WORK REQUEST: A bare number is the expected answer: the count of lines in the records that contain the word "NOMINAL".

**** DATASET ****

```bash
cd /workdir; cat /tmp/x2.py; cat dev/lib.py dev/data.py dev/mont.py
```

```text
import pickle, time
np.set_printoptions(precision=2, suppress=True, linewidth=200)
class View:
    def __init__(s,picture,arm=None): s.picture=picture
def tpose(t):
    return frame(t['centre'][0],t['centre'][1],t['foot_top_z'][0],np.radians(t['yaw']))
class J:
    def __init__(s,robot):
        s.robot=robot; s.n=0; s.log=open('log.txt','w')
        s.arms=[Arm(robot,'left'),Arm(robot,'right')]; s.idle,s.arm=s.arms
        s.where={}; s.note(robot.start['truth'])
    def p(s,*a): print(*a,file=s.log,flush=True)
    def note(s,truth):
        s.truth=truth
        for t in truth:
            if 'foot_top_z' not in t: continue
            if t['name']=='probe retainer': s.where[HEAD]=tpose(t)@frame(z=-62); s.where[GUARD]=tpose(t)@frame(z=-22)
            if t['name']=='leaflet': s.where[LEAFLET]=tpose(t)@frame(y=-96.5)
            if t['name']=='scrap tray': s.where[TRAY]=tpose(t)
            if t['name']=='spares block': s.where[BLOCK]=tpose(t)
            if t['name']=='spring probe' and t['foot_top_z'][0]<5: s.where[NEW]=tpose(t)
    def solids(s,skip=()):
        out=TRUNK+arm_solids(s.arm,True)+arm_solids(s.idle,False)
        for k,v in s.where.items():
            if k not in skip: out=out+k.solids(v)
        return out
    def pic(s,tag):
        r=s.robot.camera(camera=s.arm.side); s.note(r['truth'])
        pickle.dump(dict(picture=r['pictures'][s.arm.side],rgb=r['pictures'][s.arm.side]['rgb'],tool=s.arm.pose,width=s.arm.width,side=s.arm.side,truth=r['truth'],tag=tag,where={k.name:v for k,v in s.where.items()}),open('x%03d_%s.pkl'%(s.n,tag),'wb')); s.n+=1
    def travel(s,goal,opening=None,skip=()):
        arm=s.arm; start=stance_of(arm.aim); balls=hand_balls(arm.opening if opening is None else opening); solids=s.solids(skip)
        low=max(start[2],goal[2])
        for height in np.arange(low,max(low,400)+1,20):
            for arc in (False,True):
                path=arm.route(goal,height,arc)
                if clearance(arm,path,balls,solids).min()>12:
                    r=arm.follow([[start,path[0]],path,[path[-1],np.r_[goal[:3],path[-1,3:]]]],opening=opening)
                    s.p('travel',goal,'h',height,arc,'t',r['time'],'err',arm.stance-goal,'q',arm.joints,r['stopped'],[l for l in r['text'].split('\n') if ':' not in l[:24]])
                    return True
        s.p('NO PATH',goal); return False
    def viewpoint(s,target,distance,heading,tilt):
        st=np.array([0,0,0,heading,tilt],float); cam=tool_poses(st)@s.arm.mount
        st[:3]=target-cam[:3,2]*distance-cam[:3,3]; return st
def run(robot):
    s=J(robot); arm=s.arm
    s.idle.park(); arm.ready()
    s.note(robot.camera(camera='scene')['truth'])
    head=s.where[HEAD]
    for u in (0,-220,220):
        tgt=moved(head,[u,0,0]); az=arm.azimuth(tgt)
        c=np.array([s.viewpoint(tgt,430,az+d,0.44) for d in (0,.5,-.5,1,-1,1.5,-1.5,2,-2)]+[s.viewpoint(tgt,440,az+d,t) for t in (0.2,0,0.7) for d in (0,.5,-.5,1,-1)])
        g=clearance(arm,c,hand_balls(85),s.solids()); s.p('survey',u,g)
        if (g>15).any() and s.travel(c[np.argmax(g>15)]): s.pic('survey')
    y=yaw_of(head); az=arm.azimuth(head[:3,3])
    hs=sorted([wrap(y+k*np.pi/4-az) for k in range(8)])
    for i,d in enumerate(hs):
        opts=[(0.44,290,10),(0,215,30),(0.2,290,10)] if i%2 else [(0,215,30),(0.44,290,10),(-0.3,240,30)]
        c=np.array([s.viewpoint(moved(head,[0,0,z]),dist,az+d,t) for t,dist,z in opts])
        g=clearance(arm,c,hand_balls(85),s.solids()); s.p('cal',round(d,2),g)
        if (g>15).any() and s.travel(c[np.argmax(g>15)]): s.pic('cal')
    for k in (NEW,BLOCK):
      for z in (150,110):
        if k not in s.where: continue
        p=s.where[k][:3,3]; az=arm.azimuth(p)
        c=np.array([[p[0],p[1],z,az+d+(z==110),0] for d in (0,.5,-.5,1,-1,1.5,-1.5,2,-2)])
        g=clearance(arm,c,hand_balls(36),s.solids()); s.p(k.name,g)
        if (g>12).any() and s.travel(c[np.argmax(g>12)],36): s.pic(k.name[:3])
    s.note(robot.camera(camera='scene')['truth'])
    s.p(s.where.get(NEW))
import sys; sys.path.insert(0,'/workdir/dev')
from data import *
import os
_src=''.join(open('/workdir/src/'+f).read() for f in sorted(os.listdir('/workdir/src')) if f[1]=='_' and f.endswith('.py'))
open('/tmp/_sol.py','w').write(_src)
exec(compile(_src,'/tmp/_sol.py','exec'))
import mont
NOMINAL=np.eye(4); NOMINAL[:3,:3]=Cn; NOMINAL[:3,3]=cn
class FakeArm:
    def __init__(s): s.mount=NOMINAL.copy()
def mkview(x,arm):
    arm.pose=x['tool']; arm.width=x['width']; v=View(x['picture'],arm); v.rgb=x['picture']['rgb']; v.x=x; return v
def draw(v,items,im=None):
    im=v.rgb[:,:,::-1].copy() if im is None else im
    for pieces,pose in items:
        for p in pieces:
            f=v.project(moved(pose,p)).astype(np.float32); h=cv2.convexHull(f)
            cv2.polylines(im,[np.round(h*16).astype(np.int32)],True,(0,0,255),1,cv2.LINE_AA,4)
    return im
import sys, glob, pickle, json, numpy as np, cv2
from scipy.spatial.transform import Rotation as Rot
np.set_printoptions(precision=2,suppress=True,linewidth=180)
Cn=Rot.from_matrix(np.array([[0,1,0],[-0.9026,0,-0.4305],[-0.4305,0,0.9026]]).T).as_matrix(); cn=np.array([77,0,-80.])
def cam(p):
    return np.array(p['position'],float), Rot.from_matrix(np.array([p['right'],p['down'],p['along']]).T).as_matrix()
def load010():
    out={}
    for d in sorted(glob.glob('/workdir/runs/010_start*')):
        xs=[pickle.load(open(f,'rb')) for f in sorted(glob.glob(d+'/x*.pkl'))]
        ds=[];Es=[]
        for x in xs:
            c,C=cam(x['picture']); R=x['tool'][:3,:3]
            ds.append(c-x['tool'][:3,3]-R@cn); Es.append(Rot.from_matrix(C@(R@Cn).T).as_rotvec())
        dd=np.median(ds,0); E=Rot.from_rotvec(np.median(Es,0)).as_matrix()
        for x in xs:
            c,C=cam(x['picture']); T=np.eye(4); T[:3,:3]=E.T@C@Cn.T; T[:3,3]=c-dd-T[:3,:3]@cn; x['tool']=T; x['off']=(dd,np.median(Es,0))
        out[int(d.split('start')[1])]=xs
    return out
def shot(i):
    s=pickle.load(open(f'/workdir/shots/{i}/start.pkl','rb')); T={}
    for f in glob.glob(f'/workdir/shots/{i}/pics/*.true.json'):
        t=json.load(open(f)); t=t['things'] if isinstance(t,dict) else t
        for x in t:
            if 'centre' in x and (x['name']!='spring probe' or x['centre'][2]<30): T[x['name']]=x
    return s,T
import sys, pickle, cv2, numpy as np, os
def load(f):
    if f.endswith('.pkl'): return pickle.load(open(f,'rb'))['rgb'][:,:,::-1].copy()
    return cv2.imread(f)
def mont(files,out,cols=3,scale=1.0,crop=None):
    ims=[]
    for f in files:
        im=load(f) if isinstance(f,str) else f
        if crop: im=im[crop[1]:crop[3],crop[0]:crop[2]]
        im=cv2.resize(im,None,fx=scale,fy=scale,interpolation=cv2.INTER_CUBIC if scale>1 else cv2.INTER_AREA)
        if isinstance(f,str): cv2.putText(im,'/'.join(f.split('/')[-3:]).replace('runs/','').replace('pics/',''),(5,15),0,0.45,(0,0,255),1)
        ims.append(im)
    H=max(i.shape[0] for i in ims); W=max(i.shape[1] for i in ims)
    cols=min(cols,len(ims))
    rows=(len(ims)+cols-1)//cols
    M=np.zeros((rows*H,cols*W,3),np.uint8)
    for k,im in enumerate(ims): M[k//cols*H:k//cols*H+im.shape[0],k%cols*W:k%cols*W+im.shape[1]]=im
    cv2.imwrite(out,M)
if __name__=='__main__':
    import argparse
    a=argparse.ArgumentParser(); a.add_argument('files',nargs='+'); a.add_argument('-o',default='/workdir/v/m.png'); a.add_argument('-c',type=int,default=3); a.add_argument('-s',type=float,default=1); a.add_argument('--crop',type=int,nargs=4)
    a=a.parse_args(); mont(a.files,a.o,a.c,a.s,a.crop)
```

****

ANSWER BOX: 2